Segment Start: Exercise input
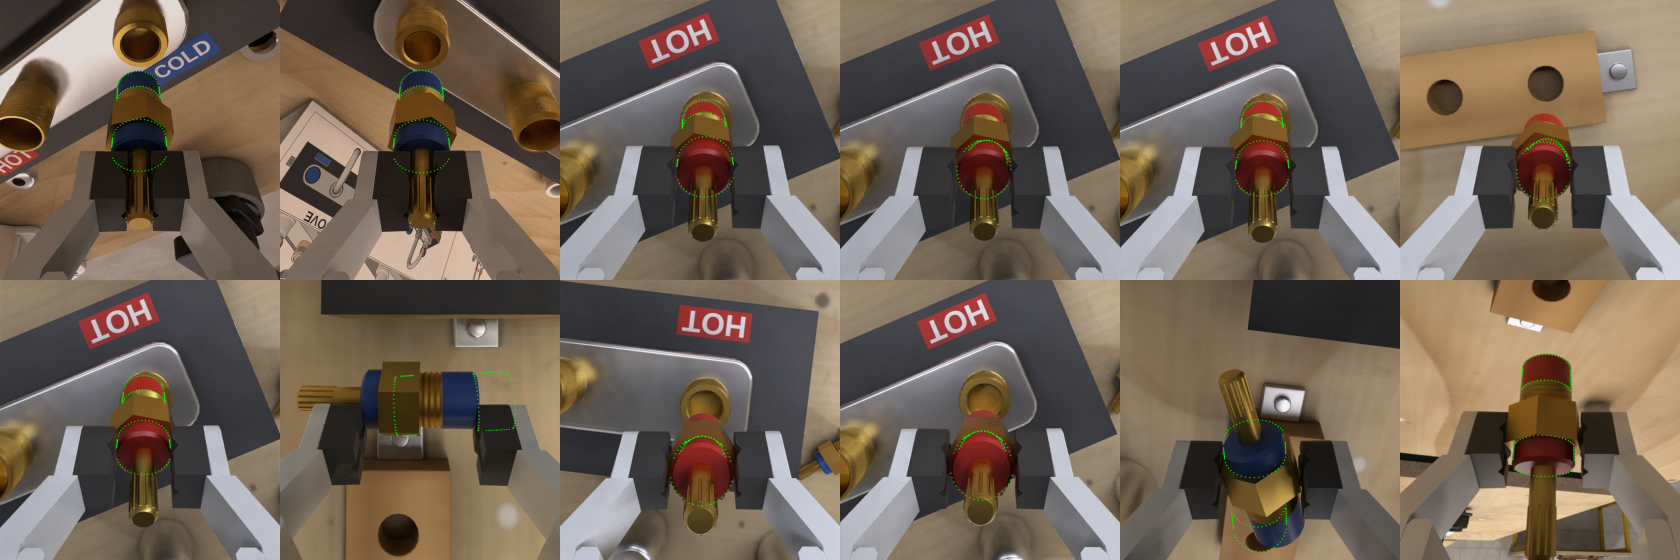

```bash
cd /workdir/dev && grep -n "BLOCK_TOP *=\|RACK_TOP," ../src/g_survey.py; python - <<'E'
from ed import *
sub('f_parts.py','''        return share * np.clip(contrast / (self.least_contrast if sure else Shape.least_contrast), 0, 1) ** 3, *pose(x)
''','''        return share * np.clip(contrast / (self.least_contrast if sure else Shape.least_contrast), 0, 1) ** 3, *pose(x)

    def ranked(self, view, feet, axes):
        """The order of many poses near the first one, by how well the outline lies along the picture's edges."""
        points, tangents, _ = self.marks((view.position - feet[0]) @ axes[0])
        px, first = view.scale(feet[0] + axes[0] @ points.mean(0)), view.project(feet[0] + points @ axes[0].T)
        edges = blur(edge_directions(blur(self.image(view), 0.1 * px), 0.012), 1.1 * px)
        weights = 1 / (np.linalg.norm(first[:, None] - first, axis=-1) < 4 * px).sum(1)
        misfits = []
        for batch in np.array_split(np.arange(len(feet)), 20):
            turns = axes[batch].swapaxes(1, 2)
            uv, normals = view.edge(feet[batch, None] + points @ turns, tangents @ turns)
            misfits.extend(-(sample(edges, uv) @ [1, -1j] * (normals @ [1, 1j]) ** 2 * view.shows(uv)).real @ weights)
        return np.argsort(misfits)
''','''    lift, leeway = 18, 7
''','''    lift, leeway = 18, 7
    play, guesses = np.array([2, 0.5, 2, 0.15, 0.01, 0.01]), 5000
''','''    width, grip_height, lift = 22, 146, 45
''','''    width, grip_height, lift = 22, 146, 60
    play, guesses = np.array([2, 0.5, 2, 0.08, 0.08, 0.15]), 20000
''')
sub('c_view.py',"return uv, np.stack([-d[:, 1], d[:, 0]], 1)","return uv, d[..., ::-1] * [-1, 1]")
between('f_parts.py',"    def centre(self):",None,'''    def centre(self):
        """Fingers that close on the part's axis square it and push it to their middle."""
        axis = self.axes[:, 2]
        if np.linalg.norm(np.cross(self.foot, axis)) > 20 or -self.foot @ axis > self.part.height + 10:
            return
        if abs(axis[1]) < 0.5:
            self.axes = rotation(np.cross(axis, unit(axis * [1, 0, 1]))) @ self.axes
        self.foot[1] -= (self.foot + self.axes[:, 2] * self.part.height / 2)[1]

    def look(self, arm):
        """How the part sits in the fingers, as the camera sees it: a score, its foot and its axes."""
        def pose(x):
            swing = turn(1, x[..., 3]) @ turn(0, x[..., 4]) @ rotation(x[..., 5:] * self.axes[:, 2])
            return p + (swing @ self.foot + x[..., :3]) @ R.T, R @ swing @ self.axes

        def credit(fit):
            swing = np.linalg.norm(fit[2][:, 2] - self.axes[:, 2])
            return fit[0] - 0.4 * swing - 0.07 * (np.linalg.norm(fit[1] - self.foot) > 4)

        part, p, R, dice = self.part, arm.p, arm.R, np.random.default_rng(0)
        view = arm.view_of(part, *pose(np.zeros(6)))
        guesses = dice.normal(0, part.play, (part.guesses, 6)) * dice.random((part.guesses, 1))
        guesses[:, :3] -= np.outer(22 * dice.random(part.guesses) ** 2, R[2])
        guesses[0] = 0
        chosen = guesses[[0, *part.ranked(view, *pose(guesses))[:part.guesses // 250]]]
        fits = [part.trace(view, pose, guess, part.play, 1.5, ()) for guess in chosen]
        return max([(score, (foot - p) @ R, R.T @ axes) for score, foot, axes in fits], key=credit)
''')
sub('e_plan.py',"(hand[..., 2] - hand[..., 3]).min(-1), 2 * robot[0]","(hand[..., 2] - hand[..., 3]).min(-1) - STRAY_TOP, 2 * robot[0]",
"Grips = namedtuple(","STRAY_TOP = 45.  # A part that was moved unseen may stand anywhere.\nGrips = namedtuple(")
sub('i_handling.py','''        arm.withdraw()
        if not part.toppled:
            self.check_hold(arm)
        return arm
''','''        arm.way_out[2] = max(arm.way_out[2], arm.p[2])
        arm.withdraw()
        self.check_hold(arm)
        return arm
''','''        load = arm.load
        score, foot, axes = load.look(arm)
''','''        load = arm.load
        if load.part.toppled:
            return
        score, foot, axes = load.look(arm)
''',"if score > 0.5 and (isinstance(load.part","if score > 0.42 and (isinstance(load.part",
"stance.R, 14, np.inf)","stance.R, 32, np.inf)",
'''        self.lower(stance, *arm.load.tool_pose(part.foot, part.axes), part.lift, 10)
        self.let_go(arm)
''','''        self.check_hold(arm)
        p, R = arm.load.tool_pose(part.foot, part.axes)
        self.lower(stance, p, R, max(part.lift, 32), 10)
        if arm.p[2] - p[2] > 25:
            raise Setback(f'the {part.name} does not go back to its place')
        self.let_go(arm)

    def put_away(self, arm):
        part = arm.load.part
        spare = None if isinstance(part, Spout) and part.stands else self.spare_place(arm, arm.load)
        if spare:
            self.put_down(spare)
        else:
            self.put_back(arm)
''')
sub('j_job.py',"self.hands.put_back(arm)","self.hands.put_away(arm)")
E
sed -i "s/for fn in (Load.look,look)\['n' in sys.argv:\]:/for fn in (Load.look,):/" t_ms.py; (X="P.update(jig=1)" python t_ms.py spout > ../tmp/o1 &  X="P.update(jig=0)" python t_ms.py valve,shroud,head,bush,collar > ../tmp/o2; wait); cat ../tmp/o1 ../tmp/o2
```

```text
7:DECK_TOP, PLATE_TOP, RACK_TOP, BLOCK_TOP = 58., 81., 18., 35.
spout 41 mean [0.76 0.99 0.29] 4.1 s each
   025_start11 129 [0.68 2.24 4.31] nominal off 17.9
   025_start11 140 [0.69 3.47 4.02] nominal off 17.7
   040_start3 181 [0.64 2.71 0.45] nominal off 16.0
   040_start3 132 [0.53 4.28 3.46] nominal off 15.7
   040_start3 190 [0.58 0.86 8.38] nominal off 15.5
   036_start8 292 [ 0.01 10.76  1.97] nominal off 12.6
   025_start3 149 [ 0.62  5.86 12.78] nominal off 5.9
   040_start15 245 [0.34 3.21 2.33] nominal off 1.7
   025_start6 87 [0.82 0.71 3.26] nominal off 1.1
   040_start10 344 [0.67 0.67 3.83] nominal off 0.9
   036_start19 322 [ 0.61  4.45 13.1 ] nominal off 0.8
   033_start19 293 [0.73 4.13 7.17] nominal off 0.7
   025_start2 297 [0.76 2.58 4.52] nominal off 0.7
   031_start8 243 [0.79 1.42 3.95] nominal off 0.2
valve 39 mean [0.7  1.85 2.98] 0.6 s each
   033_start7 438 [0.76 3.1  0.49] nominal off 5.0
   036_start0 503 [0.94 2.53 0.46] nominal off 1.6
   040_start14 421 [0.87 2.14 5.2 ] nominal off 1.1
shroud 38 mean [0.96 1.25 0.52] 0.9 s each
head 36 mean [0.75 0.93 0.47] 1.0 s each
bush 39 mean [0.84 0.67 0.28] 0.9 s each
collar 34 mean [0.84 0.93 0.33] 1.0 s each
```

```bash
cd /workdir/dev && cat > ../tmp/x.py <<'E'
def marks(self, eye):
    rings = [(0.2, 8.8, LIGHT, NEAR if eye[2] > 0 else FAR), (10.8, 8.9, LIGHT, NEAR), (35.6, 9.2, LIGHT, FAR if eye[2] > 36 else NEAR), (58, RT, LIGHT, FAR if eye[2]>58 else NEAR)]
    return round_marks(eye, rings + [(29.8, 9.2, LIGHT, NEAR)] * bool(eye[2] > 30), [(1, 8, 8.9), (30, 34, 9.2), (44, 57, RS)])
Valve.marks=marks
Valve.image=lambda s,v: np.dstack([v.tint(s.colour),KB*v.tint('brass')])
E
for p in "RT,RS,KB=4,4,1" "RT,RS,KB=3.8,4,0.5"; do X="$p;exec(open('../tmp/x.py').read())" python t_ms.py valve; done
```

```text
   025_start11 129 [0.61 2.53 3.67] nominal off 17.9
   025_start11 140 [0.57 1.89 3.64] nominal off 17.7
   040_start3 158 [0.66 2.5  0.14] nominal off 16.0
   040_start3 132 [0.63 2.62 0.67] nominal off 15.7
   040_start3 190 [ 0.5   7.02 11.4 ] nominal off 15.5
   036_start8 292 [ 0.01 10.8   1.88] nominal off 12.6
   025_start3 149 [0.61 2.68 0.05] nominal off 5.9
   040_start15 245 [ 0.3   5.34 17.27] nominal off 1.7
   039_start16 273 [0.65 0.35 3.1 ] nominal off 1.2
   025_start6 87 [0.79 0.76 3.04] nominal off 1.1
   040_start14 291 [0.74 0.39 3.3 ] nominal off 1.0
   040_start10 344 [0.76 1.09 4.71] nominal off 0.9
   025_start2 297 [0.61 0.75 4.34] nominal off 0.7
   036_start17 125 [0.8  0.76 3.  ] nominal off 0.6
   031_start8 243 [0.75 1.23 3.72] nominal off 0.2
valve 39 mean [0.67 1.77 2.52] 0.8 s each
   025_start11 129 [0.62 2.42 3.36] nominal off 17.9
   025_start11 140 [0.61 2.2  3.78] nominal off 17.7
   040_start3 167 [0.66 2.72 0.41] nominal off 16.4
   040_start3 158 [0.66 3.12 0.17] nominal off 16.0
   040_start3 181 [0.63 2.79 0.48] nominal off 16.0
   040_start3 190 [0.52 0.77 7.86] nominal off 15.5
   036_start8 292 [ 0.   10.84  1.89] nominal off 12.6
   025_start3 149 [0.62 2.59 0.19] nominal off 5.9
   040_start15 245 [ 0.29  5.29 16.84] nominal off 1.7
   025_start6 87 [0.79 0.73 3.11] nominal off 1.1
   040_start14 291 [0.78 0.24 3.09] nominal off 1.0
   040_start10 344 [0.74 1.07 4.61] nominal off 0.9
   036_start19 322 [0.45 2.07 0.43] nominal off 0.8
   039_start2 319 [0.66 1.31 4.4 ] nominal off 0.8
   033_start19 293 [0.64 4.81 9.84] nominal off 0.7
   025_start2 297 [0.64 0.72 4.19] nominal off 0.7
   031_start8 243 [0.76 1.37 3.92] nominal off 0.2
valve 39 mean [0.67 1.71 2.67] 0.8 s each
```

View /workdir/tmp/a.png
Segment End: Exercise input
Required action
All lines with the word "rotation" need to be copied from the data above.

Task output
            self.axes = rotation(np.cross(axis, unit(axis * [1, 0, 1]))) @ self.axes
            swing = turn(1, x[..., 3]) @ turn(0, x[..., 4]) @ rotation(x[..., 5:] * self.axes[:, 2])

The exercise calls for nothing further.